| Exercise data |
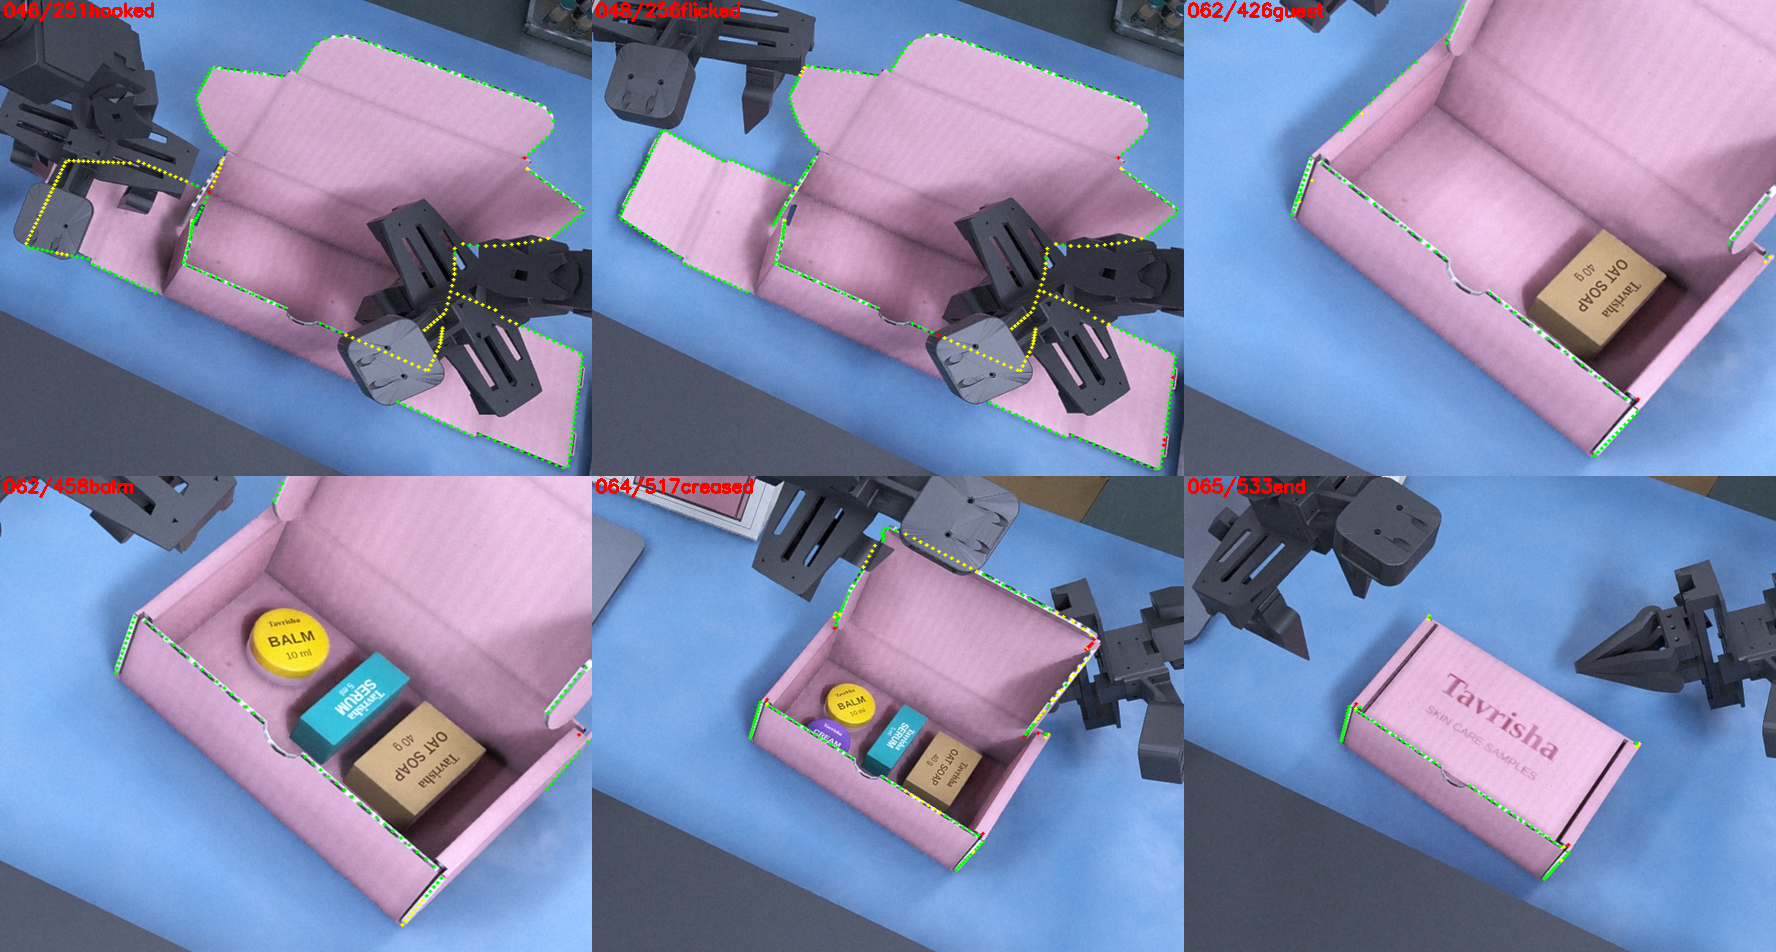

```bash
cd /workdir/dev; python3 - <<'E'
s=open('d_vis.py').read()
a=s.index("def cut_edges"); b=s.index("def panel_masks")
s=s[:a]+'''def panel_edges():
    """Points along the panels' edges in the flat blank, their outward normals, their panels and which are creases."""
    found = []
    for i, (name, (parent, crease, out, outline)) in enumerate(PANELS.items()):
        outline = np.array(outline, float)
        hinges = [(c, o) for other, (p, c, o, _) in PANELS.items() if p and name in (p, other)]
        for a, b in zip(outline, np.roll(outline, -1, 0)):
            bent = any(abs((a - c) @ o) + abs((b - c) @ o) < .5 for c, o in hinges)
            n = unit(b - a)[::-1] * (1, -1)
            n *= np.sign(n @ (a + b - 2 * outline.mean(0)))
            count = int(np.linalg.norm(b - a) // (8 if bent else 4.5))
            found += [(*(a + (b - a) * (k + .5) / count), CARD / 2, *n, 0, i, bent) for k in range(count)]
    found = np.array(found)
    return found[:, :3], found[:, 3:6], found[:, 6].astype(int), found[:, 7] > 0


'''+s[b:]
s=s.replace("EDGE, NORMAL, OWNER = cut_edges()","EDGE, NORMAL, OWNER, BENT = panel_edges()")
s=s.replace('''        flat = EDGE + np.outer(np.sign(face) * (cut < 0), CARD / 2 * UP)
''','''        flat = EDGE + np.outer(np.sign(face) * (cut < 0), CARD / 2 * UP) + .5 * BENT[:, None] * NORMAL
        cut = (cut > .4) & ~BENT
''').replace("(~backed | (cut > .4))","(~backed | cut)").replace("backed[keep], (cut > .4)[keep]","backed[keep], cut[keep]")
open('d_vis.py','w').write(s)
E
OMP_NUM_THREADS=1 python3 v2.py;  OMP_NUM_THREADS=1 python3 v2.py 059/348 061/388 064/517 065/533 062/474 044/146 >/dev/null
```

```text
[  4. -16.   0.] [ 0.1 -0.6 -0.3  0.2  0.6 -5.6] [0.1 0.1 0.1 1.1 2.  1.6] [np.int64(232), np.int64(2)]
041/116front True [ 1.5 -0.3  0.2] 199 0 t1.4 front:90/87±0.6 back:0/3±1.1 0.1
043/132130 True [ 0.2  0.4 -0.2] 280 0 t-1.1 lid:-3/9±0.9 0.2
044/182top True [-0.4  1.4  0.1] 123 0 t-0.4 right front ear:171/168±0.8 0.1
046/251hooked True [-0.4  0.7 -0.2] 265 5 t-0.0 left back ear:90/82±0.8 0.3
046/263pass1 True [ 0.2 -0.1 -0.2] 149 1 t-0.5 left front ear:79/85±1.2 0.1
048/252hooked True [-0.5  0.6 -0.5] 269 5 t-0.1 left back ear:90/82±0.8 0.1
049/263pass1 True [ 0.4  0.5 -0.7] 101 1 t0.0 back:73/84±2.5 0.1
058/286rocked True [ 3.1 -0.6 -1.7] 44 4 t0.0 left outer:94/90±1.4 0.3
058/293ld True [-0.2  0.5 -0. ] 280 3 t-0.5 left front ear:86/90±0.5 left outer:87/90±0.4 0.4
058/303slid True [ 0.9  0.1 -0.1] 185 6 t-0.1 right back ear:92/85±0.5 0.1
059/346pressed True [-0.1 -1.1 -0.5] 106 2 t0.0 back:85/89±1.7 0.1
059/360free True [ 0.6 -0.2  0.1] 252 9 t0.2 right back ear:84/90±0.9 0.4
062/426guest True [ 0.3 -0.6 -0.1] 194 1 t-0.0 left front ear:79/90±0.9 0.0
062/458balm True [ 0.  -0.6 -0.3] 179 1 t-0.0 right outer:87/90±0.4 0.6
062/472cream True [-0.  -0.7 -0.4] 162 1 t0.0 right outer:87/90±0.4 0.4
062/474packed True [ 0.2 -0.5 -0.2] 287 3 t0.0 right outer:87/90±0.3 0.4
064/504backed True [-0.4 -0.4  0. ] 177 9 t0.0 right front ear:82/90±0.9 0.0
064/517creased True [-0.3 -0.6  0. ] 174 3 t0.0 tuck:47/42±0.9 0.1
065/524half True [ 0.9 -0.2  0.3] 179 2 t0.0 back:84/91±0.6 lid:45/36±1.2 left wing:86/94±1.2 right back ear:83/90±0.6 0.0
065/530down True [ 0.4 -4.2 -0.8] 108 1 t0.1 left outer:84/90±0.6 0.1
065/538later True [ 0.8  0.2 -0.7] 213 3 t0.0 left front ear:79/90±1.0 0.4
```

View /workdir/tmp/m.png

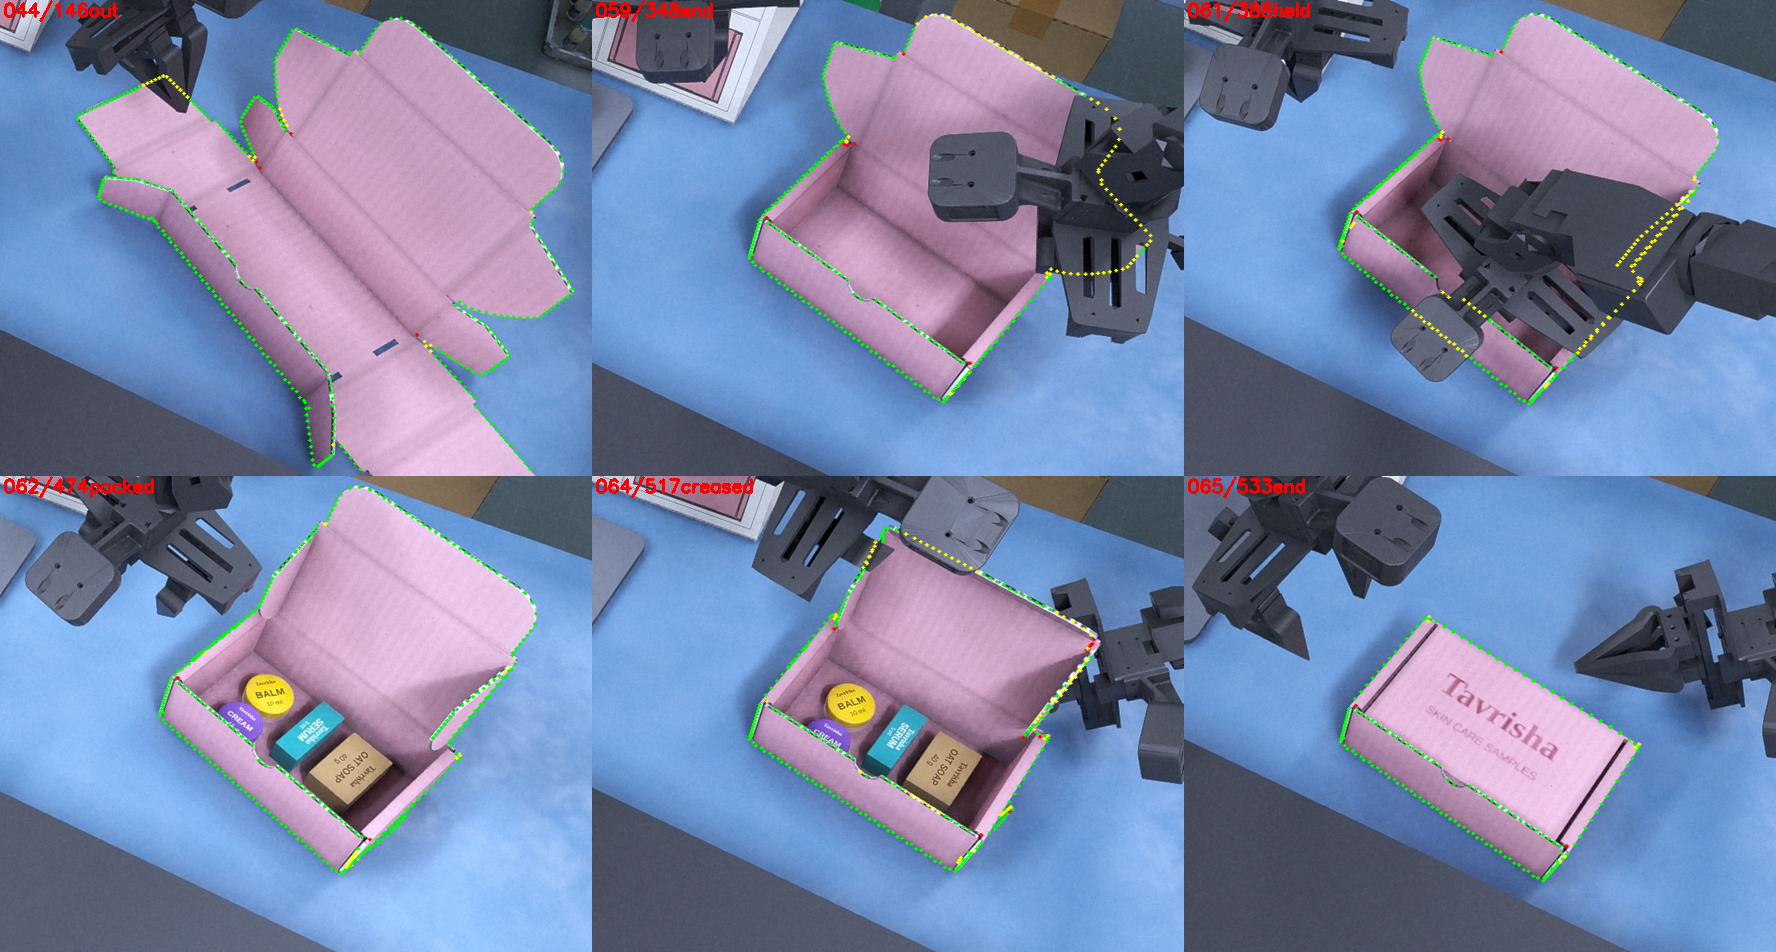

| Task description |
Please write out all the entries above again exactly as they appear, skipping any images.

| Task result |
```bash
cd /workdir/dev; python3 - <<'E'
s=open('d_vis.py').read()
a=s.index("def cut_edges"); b=s.index("def panel_masks")
s=s[:a]+'''def panel_edges():
    """Points along the panels' edges in the flat blank, their outward normals, their panels and which are creases."""
    found = []
    for i, (name, (parent, crease, out, outline)) in enumerate(PANELS.items()):
        outline = np.array(outline, float)
        hinges = [(c, o) for other, (p, c, o, _) in PANELS.items() if p and name in (p, other)]
        for a, b in zip(outline, np.roll(outline, -1, 0)):
            bent = any(abs((a - c) @ o) + abs((b - c) @ o) < .5 for c, o in hinges)
            n = unit(b - a)[::-1] * (1, -1)
            n *= np.sign(n @ (a + b - 2 * outline.mean(0)))
            count = int(np.linalg.norm(b - a) // (8 if bent else 4.5))
            found += [(*(a + (b - a) * (k + .5) / count), CARD / 2, *n, 0, i, bent) for k in range(count)]
    found = np.array(found)
    return found[:, :3], found[:, 3:6], found[:, 6].astype(int), found[:, 7] > 0


'''+s[b:]
s=s.replace("EDGE, NORMAL, OWNER = cut_edges()","EDGE, NORMAL, OWNER, BENT = panel_edges()")
s=s.replace('''        flat = EDGE + np.outer(np.sign(face) * (cut < 0), CARD / 2 * UP)
''','''        flat = EDGE + np.outer(np.sign(face) * (cut < 0), CARD / 2 * UP) + .5 * BENT[:, None] * NORMAL
        cut = (cut > .4) & ~BENT
''').replace("(~backed | (cut > .4))","(~backed | cut)").replace("backed[keep], (cut > .4)[keep]","backed[keep], cut[keep]")
open('d_vis.py','w').write(s)
E
OMP_NUM_THREADS=1 python3 v2.py;  OMP_NUM_THREADS=1 python3 v2.py 059/348 061/388 064/517 065/533 062/474 044/146 >/dev/null
```

```text
[  4. -16.   0.] [ 0.1 -0.6 -0.3  0.2  0.6 -5.6] [0.1 0.1 0.1 1.1 2.  1.6] [np.int64(232), np.int64(2)]
041/116front True [ 1.5 -0.3  0.2] 199 0 t1.4 front:90/87±0.6 back:0/3±1.1 0.1
043/132130 True [ 0.2  0.4 -0.2] 280 0 t-1.1 lid:-3/9±0.9 0.2
044/182top True [-0.4  1.4  0.1] 123 0 t-0.4 right front ear:171/168±0.8 0.1
046/251hooked True [-0.4  0.7 -0.2] 265 5 t-0.0 left back ear:90/82±0.8 0.3
046/263pass1 True [ 0.2 -0.1 -0.2] 149 1 t-0.5 left front ear:79/85±1.2 0.1
048/252hooked True [-0.5  0.6 -0.5] 269 5 t-0.1 left back ear:90/82±0.8 0.1
049/263pass1 True [ 0.4  0.5 -0.7] 101 1 t0.0 back:73/84±2.5 0.1
058/286rocked True [ 3.1 -0.6 -1.7] 44 4 t0.0 left outer:94/90±1.4 0.3
058/293ld True [-0.2  0.5 -0. ] 280 3 t-0.5 left front ear:86/90±0.5 left outer:87/90±0.4 0.4
058/303slid True [ 0.9  0.1 -0.1] 185 6 t-0.1 right back ear:92/85±0.5 0.1
059/346pressed True [-0.1 -1.1 -0.5] 106 2 t0.0 back:85/89±1.7 0.1
059/360free True [ 0.6 -0.2  0.1] 252 9 t0.2 right back ear:84/90±0.9 0.4
062/426guest True [ 0.3 -0.6 -0.1] 194 1 t-0.0 left front ear:79/90±0.9 0.0
062/458balm True [ 0.  -0.6 -0.3] 179 1 t-0.0 right outer:87/90±0.4 0.6
062/472cream True [-0.  -0.7 -0.4] 162 1 t0.0 right outer:87/90±0.4 0.4
062/474packed True [ 0.2 -0.5 -0.2] 287 3 t0.0 right outer:87/90±0.3 0.4
064/504backed True [-0.4 -0.4  0. ] 177 9 t0.0 right front ear:82/90±0.9 0.0
064/517creased True [-0.3 -0.6  0. ] 174 3 t0.0 tuck:47/42±0.9 0.1
065/524half True [ 0.9 -0.2  0.3] 179 2 t0.0 back:84/91±0.6 lid:45/36±1.2 left wing:86/94±1.2 right back ear:83/90±0.6 0.0
065/530down True [ 0.4 -4.2 -0.8] 108 1 t0.1 left outer:84/90±0.6 0.1
065/538later True [ 0.8  0.2 -0.7] 213 3 t0.0 left front ear:79/90±1.0 0.4
```

View /workdir/tmp/m.png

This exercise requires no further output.